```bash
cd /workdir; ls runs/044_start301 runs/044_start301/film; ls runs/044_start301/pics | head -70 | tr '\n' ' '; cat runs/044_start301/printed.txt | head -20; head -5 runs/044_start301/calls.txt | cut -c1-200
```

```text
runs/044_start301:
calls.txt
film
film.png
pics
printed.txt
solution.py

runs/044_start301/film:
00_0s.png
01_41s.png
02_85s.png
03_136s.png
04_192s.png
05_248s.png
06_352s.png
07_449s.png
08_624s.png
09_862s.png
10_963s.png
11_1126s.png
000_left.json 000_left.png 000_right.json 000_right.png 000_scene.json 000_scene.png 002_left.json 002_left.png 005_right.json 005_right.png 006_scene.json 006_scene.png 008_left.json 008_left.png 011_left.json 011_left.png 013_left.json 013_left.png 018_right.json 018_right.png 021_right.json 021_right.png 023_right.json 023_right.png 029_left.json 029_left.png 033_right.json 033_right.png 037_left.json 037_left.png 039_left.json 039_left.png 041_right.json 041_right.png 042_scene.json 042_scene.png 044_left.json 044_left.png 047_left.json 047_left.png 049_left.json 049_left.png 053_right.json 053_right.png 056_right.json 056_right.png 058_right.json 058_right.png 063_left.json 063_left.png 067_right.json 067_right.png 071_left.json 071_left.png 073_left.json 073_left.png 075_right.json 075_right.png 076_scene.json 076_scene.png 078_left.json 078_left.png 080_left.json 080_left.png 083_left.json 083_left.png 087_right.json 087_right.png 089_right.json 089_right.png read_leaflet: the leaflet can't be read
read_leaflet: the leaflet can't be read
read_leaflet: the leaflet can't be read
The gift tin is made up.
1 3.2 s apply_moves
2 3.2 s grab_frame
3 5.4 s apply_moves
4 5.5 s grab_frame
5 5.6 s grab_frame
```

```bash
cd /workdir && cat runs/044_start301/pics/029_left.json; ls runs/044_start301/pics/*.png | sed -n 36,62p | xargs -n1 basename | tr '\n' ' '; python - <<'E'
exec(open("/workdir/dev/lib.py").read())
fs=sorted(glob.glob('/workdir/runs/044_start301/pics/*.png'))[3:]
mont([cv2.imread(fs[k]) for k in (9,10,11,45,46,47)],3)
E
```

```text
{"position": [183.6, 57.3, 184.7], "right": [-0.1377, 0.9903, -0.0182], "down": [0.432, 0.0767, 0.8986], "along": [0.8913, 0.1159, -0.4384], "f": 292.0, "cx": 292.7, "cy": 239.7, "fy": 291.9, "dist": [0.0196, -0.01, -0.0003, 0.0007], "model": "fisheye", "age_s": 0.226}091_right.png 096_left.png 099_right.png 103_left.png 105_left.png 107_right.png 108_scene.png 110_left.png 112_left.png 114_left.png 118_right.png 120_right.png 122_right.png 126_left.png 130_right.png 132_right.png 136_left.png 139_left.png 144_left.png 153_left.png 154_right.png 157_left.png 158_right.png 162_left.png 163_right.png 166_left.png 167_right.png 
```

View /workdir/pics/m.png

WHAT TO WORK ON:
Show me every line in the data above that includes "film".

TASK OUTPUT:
cd /workdir; ls runs/044_start301 runs/044_start301/film; ls runs/044_start301/pics | head -70 | tr '\n' ' '; cat runs/044_start301/printed.txt | head -20; head -5 runs/044_start301/calls.txt | cut -c1-200
film
film.png
runs/044_start301/film:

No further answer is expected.